G. C. Bond Lamont-Doherty Earth Observatory, Rt. 9W, Palisades, NY 10964, USA

Heinrich events 1, 2, 4 and 5 have an intriguing stratigraphic relationship with records of climate proxies in the same cores (Bond et al., 1992; Broecker et al., 1992; Bond and Lotti, 1995). These rapidly accumulated, coarse detrital layers occur at the terminations of cooling cycles and are immediately followed by abrupt warming to almost interglacial temperatures. Surging of ice through Hudson Strait has been proposed as a way to produce the enormous volume of detritus required (MacAyeal, 1993).

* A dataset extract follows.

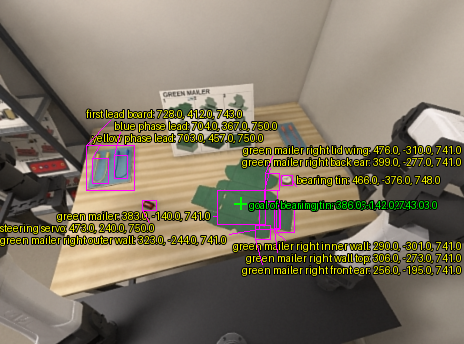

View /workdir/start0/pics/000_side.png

This explanation provides a very specific prediction about the provenance of ice-rafted detritus in the Heinrich layers. Continental crust in this region was formed during the Late Archean, and much of it was regionally metamorphosed during the Early Proterozoic (Hoffman, 1989). Previous researchers have interpreted isotopic compositions of bulk, decarbonated sediments from the Heinrich layers as reflecting mixing between Icelandic sources and continental crust from Baffin Island (Grousset et al., 1993; Revel et al., 1996). Analyses of individual grains provide important constraints on the nature of the continental end member. We report here 40Ar/39Ar age constraints on individual hornblende grains from Heinrich layers 1, 2, 3, 4, and 5 in V28-82 (49o27'N, 22o16'W). Although the sedimentation rates are relatively low, the stratigraphy of this core is well preserved as demonstrated by our results for an 0.5 cm layer within H3 that has only Archean hornblende ages (n = 8) and one 60 Ma age. Additionally, we report data from the Gulf of St. Lawrence, as North Atlantic circulation patterns would allow it to be a contributor.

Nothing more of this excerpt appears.